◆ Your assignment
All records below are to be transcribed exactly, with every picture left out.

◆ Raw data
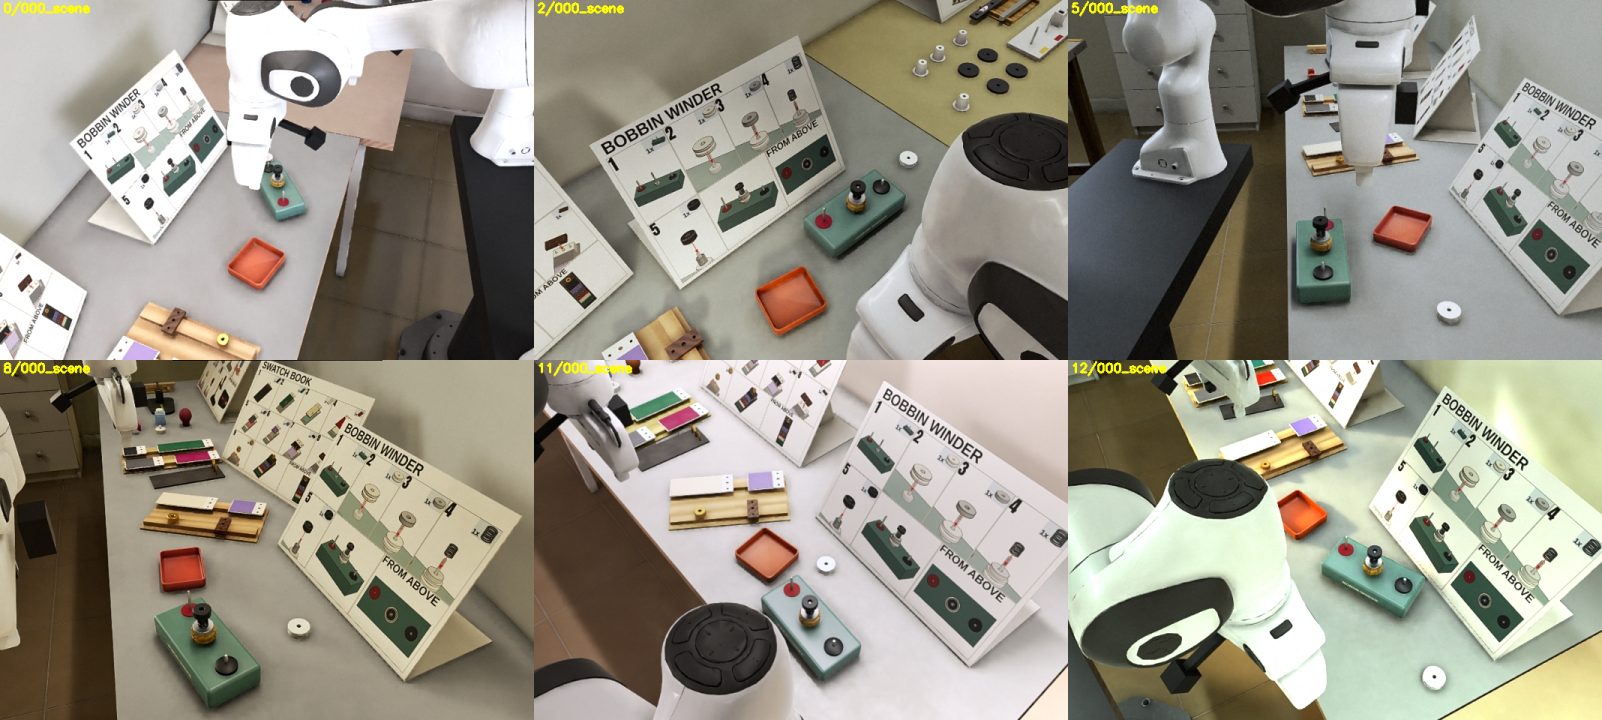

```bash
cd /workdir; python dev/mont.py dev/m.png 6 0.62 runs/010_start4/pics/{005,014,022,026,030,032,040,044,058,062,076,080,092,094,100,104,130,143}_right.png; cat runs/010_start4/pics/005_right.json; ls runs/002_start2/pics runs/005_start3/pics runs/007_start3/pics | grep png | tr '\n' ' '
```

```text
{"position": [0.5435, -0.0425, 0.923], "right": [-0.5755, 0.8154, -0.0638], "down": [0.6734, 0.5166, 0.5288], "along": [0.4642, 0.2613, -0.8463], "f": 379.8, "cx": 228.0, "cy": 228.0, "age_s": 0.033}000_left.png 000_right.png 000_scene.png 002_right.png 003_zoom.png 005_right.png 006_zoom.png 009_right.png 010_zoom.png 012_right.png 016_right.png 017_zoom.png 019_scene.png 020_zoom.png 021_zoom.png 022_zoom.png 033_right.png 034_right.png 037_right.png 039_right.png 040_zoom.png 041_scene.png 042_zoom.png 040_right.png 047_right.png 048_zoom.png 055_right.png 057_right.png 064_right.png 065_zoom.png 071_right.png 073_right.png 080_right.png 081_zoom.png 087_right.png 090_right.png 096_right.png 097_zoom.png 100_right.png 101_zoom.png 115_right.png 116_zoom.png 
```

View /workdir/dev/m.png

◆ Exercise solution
```bash
cd /workdir; python dev/mont.py dev/m.png 6 0.62 runs/010_start4/pics/{005,014,022,026,030,032,040,044,058,062,076,080,092,094,100,104,130,143}_right.png; cat runs/010_start4/pics/005_right.json; ls runs/002_start2/pics runs/005_start3/pics runs/007_start3/pics | grep png | tr '\n' ' '
```

```text
{"position": [0.5435, -0.0425, 0.923], "right": [-0.5755, 0.8154, -0.0638], "down": [0.6734, 0.5166, 0.5288], "along": [0.4642, 0.2613, -0.8463], "f": 379.8, "cx": 228.0, "cy": 228.0, "age_s": 0.033}000_left.png 000_right.png 000_scene.png 002_right.png 003_zoom.png 005_right.png 006_zoom.png 009_right.png 010_zoom.png 012_right.png 016_right.png 017_zoom.png 019_scene.png 020_zoom.png 021_zoom.png 022_zoom.png 033_right.png 034_right.png 037_right.png 039_right.png 040_zoom.png 041_scene.png 042_zoom.png 040_right.png 047_right.png 048_zoom.png 055_right.png 057_right.png 064_right.png 065_zoom.png 071_right.png 073_right.png 080_right.png 081_zoom.png 087_right.png 090_right.png 096_right.png 097_zoom.png 100_right.png 101_zoom.png 115_right.png 116_zoom.png 
```

View /workdir/dev/m.png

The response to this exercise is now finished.